Various suggestions have been offered for an act which would prove workable for the United States. The bill introduced into Congress in 1918, "to encourage instruction in the hygiene of maternity and infancy," was really in a way, a sort of maternity benefit scheme whose provisions would be carried out jointly by Federal and state authorities. An appropriation by the Federal Government would be contingent upon an equal appropriation on the part of the state legislature.

This method of financing is in some ways a desirable one, though it has obvious disadvantages. As originally drawn up, however, this proposed legislation had one serious defect. It made possible the creation within the state, of a special maternity commission to handle the disbursements provided under the act. This was virtually asking for the establishment of a second State Health Department. Deplorable results might well be expected under such a system. There is altogether too great a centrifugal tendency as it is. Undesirable as this is among private agencies, it is intolerable in state agencies.

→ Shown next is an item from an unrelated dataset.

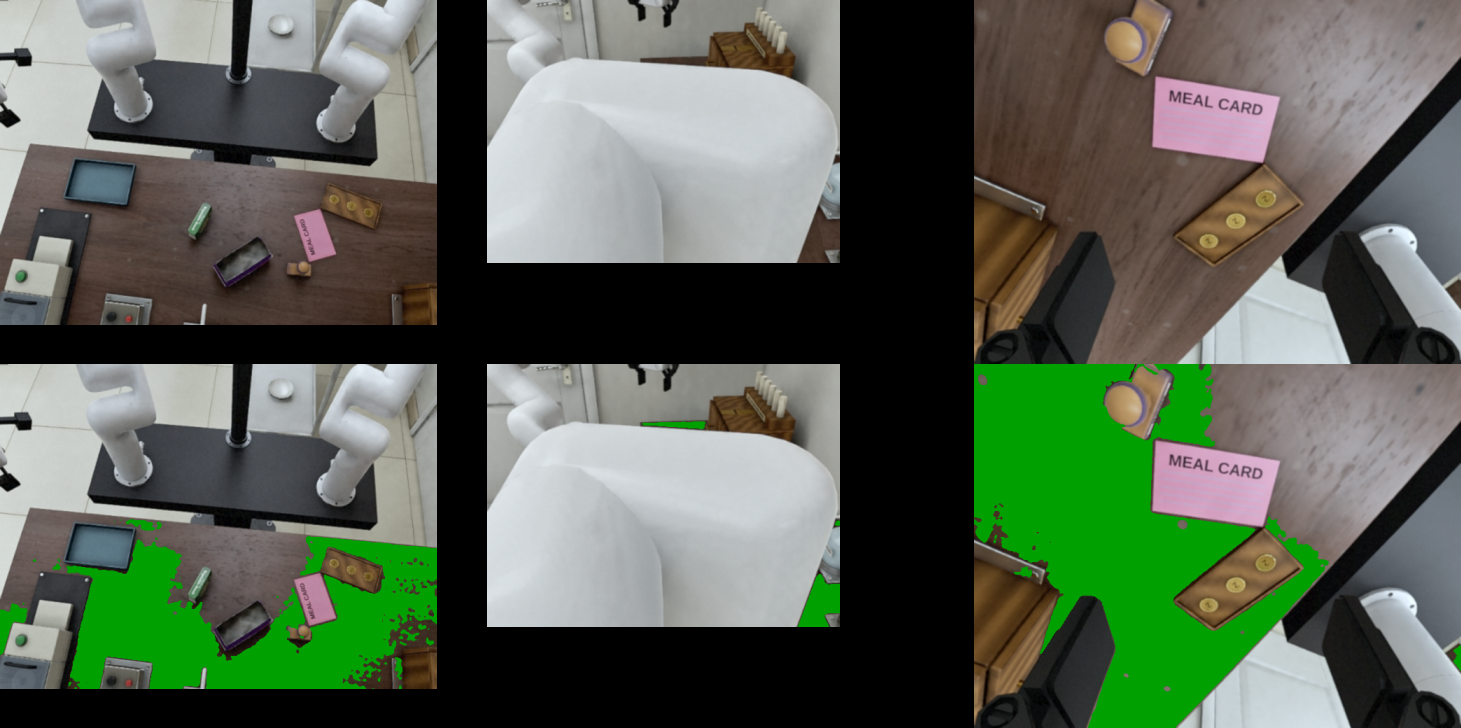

From a legislative point of view, there is an inherent weakness in any proposal for maternity benefits. This results from the difficulty experienced in making any accurate estimate as to what a system of maternity benefits would cost. We know, for example, that the Australian plan costs about $3,000,000 a year. This system is, however, a strictly cash benefit scheme. One cannot make an accurate estimate from charity statistics, for this is a health, not a charitable proposition, and is intended to appeal to a wider class than those who are merely objects of charity. As a matter of fact, the key to the situation is the family physician. He it is who does most of the free obstetrics, aided often by the district nurse. The practising physician, on the other hand, rarely keeps accurate records, and so cannot, if he would, help us with statistics to the extent we might wish. It is the writer's belief that statistics as to the number likely to avail themselves of maternity benefits are bound to be

fallacious. Despite the business man's desire for accurate figures, it would seem that the urgency of the need to reduce maternal and infant mortality would have to justify an appeal to a trial to settle the feasibility of the scheme.